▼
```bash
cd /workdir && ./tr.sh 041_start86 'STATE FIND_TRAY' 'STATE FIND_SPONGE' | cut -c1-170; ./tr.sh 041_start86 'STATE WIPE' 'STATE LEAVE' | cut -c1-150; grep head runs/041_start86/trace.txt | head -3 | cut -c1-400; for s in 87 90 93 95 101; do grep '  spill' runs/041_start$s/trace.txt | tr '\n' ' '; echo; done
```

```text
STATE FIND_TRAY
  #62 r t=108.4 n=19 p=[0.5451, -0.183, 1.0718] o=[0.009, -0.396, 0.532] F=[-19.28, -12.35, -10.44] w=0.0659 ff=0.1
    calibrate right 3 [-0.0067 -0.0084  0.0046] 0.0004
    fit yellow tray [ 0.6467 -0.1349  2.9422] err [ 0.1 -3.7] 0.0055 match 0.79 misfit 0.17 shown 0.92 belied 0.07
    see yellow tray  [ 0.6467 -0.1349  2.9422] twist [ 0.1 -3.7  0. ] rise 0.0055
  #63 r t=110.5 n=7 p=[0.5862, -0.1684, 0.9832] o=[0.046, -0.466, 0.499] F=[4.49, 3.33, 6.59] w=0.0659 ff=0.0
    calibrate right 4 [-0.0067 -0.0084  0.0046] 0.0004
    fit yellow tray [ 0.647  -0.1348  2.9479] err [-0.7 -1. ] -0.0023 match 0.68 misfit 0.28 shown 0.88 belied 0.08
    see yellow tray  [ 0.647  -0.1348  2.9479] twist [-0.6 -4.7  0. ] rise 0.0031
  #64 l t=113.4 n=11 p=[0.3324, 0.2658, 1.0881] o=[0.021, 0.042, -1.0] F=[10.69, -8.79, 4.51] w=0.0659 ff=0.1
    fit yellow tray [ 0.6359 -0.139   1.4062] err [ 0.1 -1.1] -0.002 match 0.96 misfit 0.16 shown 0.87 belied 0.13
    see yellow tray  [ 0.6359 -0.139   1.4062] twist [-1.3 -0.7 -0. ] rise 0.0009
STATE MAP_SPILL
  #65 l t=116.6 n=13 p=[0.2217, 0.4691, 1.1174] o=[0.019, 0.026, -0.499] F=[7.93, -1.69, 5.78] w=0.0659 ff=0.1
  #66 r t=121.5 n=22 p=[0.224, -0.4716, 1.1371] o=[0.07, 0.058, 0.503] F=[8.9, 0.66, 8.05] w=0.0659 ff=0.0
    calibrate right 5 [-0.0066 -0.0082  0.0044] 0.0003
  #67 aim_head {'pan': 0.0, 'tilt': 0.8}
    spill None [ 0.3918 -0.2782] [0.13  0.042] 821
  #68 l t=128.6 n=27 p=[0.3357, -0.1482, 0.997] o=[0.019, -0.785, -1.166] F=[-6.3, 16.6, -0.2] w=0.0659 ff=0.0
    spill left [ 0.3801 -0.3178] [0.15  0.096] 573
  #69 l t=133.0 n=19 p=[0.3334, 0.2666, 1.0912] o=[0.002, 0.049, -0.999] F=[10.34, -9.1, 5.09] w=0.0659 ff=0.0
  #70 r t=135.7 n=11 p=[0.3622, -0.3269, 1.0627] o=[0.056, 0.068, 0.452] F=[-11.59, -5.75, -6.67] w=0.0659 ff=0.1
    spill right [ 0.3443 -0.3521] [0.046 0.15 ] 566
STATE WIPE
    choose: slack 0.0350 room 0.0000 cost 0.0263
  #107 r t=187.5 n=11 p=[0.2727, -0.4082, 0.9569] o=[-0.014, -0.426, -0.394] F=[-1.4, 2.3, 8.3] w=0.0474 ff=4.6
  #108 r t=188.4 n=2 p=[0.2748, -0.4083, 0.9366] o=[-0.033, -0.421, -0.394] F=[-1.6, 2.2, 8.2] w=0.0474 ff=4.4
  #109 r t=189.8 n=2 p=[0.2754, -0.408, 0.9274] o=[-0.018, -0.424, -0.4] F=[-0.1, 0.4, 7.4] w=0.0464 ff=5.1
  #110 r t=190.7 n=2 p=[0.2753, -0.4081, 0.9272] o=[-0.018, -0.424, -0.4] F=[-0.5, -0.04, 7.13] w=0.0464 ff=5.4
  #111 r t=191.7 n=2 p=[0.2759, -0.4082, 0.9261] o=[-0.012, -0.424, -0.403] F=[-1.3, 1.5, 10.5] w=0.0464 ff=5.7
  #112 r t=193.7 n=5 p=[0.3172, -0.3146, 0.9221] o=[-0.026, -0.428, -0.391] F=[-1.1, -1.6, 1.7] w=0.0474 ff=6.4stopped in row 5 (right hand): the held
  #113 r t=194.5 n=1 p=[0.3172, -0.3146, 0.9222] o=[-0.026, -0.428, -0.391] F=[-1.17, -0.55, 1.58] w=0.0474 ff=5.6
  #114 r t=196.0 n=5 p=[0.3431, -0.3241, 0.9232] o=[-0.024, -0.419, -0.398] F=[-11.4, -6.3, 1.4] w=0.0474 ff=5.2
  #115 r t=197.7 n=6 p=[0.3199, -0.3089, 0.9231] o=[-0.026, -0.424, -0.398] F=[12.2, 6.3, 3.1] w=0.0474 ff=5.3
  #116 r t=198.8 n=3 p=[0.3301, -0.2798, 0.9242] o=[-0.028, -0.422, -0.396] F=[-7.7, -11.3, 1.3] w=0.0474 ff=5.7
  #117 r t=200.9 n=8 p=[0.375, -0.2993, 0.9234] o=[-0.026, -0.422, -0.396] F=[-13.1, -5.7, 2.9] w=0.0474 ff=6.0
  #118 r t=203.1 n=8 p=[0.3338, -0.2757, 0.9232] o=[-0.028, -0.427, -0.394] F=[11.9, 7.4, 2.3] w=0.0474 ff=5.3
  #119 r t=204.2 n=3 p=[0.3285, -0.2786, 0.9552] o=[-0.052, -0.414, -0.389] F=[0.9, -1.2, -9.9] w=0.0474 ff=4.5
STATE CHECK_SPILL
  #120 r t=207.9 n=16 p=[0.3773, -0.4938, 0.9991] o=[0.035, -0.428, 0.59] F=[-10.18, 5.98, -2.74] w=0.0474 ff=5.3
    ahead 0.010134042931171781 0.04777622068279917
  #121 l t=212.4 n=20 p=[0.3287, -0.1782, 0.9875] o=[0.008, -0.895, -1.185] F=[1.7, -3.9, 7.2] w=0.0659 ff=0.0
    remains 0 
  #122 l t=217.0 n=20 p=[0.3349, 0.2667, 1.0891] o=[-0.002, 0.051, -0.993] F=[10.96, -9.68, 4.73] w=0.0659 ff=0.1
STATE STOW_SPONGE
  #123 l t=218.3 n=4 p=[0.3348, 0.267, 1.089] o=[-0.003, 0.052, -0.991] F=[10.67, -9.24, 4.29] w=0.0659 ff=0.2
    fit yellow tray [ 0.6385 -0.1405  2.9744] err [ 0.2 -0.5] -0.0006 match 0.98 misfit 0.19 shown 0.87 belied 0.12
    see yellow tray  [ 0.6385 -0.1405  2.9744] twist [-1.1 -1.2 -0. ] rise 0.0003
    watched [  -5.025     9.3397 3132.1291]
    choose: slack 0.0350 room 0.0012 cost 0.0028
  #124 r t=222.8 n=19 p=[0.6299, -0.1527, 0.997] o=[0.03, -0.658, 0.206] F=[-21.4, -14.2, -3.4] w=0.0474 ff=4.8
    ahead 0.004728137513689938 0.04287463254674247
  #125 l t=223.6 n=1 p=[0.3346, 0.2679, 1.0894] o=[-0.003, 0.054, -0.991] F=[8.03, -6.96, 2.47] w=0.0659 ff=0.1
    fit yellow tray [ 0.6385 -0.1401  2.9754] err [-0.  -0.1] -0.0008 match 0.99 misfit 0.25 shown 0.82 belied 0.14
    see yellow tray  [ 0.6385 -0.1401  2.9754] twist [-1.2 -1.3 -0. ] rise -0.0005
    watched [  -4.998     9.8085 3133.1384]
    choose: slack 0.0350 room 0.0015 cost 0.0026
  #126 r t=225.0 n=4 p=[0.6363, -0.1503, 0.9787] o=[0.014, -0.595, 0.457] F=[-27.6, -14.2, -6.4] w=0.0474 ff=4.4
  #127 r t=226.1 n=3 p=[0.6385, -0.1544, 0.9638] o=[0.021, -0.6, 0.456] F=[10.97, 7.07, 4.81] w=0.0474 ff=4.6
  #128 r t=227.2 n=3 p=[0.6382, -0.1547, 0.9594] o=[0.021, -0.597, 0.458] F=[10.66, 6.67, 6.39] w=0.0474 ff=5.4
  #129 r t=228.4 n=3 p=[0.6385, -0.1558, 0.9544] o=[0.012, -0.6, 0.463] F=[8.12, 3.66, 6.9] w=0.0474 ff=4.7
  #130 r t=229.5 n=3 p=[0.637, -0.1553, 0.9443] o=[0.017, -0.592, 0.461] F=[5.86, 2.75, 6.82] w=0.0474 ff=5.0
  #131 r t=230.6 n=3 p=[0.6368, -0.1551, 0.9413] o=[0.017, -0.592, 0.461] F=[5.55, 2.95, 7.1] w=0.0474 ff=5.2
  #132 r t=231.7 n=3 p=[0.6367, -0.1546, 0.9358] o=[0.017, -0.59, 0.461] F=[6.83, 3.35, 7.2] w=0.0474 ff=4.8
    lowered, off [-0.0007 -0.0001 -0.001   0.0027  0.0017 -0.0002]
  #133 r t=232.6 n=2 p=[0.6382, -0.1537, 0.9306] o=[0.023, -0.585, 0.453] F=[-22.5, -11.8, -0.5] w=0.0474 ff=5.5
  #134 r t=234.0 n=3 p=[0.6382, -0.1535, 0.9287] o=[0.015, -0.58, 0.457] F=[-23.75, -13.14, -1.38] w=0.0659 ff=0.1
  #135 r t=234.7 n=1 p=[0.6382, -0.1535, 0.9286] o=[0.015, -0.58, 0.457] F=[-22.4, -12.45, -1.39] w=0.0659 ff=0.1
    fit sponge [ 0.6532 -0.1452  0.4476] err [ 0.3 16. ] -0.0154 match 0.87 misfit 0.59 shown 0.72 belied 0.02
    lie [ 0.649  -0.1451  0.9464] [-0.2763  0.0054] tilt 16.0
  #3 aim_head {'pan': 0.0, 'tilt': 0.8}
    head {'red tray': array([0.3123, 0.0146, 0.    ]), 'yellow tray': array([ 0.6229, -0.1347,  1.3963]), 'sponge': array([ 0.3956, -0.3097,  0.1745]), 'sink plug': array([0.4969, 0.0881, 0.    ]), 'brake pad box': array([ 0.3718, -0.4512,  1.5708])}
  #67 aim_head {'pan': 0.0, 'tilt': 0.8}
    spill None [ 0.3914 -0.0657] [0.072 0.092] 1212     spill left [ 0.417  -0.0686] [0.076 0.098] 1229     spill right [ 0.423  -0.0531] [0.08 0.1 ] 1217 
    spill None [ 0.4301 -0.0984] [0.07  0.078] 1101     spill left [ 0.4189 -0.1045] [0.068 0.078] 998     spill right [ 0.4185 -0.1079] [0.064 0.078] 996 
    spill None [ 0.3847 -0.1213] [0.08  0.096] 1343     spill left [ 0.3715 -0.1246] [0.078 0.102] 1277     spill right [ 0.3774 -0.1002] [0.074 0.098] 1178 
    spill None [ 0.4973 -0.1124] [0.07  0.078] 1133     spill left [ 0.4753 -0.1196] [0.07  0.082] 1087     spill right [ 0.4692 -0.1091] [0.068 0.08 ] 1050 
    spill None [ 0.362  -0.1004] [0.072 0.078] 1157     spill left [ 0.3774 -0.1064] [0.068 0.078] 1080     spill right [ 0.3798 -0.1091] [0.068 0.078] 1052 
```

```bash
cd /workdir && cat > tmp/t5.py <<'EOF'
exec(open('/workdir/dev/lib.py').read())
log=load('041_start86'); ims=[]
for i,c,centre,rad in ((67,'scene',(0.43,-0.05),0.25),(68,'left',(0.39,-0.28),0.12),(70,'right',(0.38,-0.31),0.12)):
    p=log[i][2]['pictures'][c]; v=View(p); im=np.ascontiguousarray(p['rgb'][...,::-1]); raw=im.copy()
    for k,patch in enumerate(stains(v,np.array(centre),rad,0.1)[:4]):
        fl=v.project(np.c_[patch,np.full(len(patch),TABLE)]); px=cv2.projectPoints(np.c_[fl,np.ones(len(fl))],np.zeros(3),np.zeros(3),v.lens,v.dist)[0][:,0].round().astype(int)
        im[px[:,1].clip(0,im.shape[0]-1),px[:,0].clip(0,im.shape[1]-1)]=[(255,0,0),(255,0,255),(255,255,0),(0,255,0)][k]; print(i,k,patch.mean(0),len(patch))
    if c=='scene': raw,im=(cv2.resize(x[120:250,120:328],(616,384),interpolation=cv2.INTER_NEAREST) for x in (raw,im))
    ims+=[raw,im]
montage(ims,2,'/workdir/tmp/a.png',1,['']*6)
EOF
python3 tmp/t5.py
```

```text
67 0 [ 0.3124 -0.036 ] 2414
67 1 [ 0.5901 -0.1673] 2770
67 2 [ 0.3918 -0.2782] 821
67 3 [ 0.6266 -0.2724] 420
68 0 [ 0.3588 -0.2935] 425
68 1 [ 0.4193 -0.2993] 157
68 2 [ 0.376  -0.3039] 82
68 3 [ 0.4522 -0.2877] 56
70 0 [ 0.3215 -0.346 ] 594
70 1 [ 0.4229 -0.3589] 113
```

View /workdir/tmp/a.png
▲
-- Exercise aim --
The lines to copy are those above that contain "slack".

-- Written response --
    choose: slack 0.0350 room 0.0000 cost 0.0263
    choose: slack 0.0350 room 0.0012 cost 0.0028
    choose: slack 0.0350 room 0.0015 cost 0.0026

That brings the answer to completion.